My attempt at understanding it is:
Since $R_{n,0,f}$ is polynomial in $x-a=x$, composed of a single term of degree $n+1$, and $g(x-a)=g(x)$ is such that the constant term in its Taylor polynomial is zero ($g(a)=0$ by assumption), then as per the comment at the end of $(c)$ all of the terms in $R_{n,0,f}(g(x))$ are of degree $>n$.
Hence
$$\lim\limits_{x\to a} \frac{R_{n,0,f}(g(x))}{(x-a)^n}=0$$
My other question is: how exactly is part $(c)$ applied again to reach $(5)$? Ie, in the context of part $(c)$, when are the polynomials $p$ and $q$ here in part $(d)$?

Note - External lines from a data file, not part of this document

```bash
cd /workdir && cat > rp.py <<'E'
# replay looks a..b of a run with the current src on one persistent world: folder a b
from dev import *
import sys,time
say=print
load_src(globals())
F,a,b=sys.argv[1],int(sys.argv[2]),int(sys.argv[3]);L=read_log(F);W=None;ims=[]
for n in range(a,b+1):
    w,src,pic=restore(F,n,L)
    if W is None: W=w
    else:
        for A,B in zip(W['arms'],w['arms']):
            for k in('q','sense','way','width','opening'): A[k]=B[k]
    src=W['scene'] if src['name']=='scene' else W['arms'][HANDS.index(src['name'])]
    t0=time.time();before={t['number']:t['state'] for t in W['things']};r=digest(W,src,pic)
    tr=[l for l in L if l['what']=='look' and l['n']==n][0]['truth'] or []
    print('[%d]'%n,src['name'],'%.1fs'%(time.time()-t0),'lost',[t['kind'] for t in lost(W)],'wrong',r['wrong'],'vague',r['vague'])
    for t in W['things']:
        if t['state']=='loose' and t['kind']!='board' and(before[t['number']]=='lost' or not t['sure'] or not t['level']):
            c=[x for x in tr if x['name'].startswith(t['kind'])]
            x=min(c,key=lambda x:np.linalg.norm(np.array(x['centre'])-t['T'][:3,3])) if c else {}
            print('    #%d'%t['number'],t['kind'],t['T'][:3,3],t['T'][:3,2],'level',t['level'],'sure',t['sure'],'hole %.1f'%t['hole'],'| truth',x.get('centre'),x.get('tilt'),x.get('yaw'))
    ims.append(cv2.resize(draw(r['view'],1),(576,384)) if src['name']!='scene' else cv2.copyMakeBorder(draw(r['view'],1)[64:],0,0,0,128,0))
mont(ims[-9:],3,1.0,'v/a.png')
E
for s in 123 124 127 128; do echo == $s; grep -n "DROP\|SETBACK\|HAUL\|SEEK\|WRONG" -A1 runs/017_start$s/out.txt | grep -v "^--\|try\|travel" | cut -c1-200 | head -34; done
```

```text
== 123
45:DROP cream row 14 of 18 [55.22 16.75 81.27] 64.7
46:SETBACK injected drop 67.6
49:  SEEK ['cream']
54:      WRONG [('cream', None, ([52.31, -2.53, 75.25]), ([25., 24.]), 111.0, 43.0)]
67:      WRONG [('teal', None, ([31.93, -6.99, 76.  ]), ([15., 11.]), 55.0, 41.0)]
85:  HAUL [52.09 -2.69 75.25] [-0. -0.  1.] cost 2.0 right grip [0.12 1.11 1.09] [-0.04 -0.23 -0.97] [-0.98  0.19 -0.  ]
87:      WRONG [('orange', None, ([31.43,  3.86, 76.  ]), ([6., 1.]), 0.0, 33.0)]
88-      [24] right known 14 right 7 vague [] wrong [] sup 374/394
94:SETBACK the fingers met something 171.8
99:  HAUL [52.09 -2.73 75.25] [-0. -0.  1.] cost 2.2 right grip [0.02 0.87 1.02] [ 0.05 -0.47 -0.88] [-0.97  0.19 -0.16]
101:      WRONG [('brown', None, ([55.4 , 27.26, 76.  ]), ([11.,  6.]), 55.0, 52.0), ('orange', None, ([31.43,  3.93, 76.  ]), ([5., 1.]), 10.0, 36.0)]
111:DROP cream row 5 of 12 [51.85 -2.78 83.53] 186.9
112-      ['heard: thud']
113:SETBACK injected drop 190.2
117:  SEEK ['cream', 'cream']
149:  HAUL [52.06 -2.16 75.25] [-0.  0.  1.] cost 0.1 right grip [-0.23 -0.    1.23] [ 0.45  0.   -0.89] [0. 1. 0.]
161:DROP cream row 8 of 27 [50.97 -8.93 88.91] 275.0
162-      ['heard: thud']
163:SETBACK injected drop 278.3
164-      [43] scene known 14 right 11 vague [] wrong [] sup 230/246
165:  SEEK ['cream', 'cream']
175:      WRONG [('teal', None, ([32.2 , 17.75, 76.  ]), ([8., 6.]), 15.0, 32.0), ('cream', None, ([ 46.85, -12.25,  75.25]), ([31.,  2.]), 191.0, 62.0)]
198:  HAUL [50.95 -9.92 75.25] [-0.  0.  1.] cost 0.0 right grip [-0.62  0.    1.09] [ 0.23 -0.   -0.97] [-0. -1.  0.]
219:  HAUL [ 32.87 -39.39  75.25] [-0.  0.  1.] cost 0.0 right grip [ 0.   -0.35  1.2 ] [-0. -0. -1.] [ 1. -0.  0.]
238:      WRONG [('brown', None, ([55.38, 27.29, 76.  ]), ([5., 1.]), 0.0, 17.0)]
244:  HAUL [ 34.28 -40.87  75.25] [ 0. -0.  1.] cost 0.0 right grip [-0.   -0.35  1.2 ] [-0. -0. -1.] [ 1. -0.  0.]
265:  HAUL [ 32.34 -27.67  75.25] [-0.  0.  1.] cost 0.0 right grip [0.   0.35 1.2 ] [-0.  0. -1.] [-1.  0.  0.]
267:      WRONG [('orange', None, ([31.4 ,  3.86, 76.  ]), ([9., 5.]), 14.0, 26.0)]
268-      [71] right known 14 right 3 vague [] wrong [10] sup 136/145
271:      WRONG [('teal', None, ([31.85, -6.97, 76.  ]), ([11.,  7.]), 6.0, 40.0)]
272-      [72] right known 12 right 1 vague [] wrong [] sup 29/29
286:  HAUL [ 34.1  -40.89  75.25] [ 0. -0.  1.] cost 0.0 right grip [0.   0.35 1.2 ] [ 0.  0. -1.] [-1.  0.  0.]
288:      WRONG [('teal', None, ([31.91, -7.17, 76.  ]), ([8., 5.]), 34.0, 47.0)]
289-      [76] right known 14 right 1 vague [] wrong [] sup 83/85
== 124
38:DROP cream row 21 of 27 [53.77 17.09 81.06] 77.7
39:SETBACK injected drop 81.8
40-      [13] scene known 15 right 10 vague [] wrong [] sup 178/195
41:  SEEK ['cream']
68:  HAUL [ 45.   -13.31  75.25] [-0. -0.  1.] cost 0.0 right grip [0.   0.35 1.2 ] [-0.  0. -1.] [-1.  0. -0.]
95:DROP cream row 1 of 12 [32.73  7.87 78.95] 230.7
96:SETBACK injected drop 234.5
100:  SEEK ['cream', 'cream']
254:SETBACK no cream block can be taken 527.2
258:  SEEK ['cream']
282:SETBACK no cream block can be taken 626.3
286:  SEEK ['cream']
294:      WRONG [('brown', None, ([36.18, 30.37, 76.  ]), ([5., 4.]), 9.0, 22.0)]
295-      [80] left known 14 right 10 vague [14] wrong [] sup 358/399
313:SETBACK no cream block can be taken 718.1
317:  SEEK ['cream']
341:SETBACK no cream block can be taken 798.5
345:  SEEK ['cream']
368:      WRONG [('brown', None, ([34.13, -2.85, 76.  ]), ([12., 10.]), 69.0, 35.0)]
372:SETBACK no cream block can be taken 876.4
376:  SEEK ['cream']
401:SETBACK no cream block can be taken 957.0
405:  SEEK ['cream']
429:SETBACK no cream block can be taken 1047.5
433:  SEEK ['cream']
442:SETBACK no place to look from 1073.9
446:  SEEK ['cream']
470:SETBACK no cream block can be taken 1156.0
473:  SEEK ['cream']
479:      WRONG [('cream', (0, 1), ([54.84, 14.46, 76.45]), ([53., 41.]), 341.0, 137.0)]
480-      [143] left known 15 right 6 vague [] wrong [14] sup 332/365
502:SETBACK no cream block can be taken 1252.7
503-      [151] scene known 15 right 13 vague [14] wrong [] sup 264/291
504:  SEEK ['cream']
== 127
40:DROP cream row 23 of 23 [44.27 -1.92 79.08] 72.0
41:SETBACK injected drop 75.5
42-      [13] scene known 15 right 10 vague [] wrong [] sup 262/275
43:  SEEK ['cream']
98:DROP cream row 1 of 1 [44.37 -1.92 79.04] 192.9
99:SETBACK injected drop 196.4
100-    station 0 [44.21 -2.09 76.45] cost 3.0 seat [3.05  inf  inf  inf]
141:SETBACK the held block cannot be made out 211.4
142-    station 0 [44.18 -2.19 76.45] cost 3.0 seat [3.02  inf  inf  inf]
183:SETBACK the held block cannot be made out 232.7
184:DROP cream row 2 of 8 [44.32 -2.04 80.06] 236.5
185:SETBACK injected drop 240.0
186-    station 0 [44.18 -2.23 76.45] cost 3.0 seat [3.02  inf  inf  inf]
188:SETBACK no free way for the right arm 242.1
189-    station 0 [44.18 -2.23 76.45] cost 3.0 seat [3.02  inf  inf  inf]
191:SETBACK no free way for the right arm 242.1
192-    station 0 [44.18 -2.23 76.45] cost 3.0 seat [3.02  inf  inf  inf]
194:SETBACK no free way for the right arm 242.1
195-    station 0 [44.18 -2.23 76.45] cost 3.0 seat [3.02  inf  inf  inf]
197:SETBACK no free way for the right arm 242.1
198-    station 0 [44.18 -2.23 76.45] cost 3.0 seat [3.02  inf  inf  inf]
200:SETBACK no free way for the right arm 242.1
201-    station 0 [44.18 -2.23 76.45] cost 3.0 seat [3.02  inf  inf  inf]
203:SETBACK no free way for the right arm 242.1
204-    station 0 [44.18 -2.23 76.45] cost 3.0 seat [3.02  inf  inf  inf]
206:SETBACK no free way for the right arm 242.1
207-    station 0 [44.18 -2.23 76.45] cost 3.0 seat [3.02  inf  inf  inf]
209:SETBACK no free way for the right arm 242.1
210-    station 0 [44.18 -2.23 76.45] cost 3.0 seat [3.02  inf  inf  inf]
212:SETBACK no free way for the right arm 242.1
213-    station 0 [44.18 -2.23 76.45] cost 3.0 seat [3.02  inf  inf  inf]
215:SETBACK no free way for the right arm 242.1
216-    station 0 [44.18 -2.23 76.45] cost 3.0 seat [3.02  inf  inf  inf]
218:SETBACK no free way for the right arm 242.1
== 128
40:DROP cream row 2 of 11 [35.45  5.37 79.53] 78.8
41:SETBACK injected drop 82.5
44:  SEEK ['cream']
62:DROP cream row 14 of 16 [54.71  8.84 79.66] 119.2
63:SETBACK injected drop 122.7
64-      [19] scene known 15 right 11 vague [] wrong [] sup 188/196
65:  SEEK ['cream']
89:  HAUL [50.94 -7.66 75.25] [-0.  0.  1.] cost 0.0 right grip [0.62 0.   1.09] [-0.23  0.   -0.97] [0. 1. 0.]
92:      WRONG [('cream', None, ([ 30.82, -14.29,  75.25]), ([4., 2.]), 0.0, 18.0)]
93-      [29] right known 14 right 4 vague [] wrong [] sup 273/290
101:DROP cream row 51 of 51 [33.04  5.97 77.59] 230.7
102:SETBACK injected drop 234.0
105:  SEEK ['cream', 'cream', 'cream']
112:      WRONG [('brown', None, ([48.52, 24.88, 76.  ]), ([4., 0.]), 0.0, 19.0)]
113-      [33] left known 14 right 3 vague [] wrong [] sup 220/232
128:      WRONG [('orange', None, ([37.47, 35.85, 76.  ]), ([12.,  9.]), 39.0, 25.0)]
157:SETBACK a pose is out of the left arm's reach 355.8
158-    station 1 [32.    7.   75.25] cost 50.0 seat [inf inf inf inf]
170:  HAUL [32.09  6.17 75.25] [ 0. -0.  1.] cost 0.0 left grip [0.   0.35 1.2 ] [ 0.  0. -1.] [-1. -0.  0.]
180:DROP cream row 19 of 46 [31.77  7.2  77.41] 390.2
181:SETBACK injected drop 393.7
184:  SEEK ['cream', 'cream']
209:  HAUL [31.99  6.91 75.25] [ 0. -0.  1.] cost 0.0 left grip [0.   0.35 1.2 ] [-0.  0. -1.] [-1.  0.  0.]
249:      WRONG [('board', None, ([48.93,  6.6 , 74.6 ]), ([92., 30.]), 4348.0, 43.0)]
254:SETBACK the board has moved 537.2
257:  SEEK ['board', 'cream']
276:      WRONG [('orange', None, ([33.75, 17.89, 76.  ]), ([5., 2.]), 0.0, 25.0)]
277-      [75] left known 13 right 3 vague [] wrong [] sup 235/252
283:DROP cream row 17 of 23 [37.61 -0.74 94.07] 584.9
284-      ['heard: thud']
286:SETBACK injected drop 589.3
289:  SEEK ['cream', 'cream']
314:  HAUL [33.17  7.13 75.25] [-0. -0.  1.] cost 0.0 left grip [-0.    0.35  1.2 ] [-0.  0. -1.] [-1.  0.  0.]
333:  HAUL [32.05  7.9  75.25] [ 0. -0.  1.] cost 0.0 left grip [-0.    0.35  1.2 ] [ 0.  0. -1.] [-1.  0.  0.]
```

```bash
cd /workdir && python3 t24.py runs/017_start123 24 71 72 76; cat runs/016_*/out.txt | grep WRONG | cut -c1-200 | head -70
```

EDIT: Clarifications required by the bounty
- The solution manual sets $a=b=g(a)=0$. I'd like to see a proof of $(d)$ that does not require $a=0$ or $b=0$, only $b=g(a)$.
- I will write an answer specifying my current understanding of the problem and solution.
Best Answer
As a comment on your attempt, note that $R_{n,b,f}$ is not a polynomial. However, by hypothesis it can be written $R_{n,b,f}(x)=(x-b)^n r_{n,b,f}(x)$ where $\lim \limits_{x\to b} r_{n,b,f}(x)=0$.
The proof of (4) involves the corrected versions of both (c) and the remark at the end of (c). It doesn't require $a=0$ or $b=0$ but does assume $b=g(a)$.
Substitute $g(x)$ into $R_{n,b,f}(x) = (x-b)^n r_{n,b,f}(x)$ to obtain $$B:=R_{n,b,f}(g(x)) = [g(x)-b]^n r_{n,b,f}(g(x)).$$ We can write $$ [g(x)-b]^n=\big[P_{n,a,g}(x) + R_{n,a,g}(x)-b\big]^n = p\big(q(x) + R_{n,a,g}(x)\big) $$ where $p$ and $q$ are the polynomials $$p(x):=[x-b]^n,\qquad q(x):=P_{n,a,g}(x).$$ Since $R_{n,a,g}(x)/(x-a)^n\to0$ as $x\to a$, we can apply (c) to get $$ [g(x)-b]^n=p(q(x)) + \overline R(x) $$ where $\lim\limits_{x\to a}\frac{\overline R(x)}{(x-a)^n}=0$. Note now that $q$ is a polynomial in $x-a$, while $p$ is a polynomial in $x-b$ with $b:=g(a)=P_{n,a,g}(a)=q(a)$. So by the remark, $p(q)$ is a polynomial in $x-a$ with degree at least $n$.
Divide $B$ by $(x-a)^n$: $$\frac B{(x-a)^n} = \left[ \frac{p(q(x))}{(x-a)^n} + \frac{\overline R(x)}{(x-a)^n} \right]r_{n,b,f}(g(x)) $$ As $x\to a$, the first term in square brackets tends to a constant, the second term tends to zero, and $r_{n,b,f}(g(x))$ tends to zero because $g(x)$ tends to $g(a)=b$. This proves (4).
As for (5), there's no need to invoke (c) again. The argument establishes two Taylor polynomials of degree $n$ for $f\circ g$ at $a$, both of whose remainders, when divided by $(x-a)^n$, tend to zero as $x\to a$, hence the two polynomials are equal.